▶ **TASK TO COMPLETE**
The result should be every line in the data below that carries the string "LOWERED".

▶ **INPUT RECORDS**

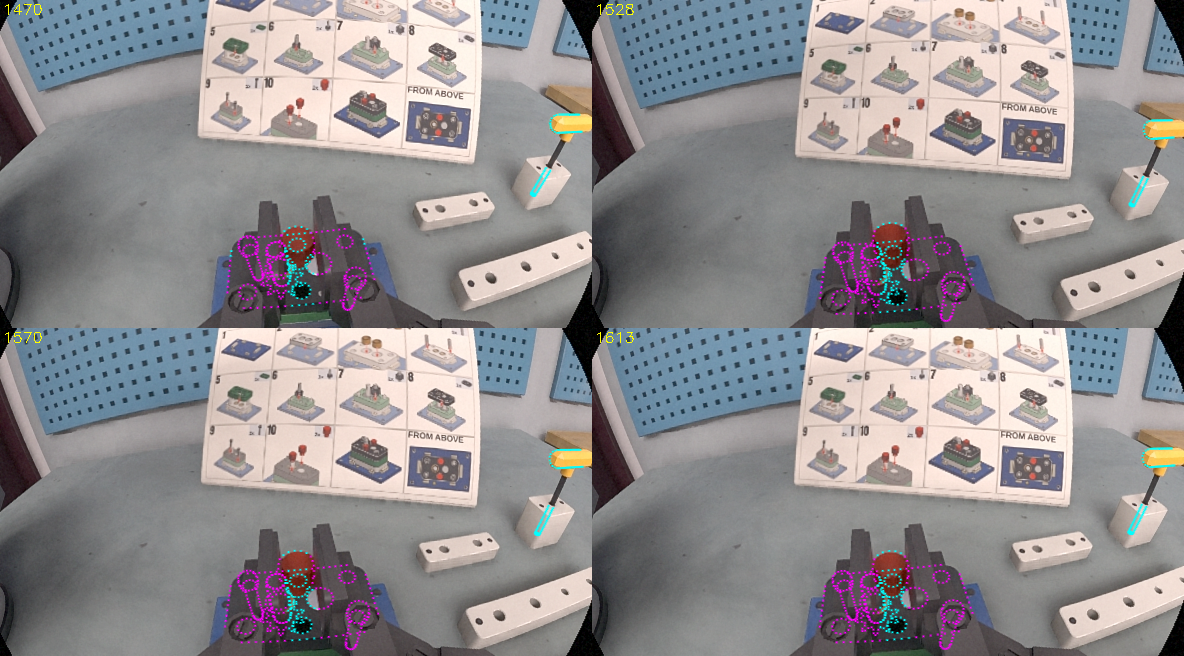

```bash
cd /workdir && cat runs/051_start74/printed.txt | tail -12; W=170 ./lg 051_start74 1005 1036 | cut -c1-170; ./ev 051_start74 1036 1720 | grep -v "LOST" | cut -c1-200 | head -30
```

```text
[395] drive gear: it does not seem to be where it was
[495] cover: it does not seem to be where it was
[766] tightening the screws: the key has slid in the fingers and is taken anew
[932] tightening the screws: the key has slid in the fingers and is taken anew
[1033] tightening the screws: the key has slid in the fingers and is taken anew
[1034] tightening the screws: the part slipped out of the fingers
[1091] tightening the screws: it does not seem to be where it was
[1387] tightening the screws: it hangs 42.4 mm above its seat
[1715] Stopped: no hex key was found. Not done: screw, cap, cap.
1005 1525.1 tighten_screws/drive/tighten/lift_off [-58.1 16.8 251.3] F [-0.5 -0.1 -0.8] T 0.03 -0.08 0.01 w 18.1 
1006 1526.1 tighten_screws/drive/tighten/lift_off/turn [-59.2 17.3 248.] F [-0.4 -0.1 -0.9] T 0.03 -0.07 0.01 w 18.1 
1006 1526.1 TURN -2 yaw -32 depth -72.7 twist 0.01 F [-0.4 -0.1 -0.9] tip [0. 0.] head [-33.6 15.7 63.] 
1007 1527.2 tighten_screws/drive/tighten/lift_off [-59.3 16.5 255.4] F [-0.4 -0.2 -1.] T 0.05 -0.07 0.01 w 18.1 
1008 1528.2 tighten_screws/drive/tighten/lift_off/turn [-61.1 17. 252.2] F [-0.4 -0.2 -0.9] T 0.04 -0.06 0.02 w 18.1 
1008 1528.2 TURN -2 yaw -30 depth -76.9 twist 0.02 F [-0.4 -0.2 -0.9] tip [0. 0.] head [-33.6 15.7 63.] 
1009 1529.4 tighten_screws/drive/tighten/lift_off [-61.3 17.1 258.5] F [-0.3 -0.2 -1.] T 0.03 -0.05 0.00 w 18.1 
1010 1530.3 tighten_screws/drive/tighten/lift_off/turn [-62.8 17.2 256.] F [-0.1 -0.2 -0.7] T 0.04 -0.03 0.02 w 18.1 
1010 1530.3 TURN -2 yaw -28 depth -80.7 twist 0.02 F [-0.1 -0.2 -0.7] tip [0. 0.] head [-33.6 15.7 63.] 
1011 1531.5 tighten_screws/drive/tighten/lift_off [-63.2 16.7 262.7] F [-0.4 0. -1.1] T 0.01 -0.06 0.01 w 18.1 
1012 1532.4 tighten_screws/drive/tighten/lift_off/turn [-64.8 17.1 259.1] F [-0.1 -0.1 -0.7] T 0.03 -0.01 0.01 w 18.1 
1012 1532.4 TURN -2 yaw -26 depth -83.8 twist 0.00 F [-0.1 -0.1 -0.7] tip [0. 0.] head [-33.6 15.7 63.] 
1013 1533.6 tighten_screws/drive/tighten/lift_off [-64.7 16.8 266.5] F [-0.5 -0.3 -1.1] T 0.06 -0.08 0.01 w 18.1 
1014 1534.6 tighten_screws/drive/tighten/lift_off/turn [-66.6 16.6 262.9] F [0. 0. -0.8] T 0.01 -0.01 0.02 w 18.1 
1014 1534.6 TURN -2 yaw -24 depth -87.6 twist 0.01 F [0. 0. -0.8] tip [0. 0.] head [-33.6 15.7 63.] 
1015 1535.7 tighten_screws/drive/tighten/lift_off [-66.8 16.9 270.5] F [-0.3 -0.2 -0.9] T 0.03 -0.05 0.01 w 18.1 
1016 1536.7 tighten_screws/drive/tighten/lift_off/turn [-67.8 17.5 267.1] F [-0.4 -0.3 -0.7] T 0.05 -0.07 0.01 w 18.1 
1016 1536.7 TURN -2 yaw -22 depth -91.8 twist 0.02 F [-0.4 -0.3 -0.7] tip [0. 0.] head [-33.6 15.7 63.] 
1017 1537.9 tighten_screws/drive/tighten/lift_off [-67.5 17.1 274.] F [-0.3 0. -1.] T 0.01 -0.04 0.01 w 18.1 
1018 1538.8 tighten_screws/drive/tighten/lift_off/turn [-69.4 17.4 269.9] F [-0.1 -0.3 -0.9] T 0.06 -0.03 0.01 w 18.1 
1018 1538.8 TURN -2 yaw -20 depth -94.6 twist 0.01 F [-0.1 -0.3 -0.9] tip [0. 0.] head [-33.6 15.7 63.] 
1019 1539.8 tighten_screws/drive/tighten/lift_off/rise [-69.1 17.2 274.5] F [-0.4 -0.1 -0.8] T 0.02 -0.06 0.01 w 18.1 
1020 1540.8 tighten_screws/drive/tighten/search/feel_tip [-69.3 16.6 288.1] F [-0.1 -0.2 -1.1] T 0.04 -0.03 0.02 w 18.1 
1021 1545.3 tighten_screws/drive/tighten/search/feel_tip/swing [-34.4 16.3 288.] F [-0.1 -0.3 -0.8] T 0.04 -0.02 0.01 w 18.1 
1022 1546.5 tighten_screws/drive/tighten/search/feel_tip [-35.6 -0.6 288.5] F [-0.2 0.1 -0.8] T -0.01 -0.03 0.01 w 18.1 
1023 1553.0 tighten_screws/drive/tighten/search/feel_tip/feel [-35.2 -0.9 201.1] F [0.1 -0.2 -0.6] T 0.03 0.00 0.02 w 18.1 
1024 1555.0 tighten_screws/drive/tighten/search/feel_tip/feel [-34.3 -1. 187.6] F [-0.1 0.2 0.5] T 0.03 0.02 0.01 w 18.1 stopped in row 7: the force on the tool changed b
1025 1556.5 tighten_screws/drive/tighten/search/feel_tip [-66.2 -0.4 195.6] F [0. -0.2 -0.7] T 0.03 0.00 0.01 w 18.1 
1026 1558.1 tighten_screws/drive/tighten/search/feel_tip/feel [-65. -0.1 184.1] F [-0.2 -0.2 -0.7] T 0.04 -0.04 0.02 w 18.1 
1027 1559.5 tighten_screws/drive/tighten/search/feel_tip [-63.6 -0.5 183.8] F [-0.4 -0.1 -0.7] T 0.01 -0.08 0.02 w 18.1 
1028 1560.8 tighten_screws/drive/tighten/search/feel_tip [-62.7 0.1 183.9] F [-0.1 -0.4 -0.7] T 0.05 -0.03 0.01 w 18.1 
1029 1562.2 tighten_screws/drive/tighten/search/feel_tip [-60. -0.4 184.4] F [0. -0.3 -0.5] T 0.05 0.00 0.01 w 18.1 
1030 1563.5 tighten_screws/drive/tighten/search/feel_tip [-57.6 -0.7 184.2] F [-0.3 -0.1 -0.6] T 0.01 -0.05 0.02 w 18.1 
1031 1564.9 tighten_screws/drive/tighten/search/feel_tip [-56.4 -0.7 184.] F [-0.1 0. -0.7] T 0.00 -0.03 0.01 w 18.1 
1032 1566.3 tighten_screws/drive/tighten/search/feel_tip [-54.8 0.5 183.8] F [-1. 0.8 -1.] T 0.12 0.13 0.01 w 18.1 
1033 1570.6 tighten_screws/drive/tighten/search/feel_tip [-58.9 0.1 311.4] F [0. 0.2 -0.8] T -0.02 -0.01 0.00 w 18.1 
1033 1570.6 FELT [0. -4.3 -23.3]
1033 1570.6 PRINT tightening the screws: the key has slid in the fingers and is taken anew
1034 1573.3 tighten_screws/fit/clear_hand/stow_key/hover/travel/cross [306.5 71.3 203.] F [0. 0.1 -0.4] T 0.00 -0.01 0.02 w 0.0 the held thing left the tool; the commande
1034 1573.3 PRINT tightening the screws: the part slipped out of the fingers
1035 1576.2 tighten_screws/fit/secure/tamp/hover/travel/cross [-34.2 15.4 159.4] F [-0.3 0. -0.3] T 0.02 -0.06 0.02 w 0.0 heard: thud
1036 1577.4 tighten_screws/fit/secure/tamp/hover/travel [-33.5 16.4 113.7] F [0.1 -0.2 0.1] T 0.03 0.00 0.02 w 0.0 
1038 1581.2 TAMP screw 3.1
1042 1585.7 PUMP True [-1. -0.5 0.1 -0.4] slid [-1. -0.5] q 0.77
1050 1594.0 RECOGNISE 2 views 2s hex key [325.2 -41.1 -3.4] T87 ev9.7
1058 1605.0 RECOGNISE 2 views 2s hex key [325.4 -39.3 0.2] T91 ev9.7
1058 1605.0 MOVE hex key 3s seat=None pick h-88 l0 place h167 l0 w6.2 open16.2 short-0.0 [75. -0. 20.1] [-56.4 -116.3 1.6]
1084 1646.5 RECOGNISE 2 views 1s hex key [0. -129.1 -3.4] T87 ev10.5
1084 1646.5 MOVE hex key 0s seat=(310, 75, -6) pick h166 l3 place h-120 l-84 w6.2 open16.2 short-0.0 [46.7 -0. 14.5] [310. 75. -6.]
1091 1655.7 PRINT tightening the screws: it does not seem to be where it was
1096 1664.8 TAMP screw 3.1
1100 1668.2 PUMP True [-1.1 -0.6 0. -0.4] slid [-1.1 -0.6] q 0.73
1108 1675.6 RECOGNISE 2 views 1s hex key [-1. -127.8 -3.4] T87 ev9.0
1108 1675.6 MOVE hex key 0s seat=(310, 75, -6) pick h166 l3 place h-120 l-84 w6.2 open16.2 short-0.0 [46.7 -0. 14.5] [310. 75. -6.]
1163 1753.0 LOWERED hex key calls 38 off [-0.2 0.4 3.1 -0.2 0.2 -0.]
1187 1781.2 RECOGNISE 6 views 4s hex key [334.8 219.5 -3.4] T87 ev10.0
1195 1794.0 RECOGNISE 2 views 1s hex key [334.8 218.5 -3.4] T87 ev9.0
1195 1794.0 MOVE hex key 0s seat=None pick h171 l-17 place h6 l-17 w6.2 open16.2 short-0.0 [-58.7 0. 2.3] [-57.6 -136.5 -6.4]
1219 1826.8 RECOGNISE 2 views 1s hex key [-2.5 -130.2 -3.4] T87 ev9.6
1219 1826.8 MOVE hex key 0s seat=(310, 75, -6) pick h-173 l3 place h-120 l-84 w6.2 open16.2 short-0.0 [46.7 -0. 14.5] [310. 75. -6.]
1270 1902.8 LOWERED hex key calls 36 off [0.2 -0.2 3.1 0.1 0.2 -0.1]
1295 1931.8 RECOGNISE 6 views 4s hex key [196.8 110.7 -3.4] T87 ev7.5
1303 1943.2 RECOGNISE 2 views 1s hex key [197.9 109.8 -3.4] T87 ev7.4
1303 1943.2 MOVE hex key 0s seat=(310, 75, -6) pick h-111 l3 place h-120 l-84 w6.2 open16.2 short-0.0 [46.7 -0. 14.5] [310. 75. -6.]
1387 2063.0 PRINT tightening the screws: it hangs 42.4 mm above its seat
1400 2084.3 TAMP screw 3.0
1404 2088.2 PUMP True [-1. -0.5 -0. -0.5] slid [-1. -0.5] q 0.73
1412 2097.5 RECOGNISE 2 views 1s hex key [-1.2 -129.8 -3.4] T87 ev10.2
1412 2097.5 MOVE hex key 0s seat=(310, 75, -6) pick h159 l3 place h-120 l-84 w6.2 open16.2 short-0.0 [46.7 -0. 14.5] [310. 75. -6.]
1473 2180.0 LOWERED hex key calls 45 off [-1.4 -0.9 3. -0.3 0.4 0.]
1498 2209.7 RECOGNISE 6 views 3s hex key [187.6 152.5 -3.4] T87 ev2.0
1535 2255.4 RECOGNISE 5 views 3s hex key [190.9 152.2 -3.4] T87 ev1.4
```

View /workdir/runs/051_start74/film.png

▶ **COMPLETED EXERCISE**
1163 1753.0 LOWERED hex key calls 38 off [-0.2 0.4 3.1 -0.2 0.2 -0.]
1270 1902.8 LOWERED hex key calls 36 off [0.2 -0.2 3.1 0.1 0.2 -0.1]
1473 2180.0 LOWERED hex key calls 45 off [-1.4 -0.9 3. -0.3 0.4 0.]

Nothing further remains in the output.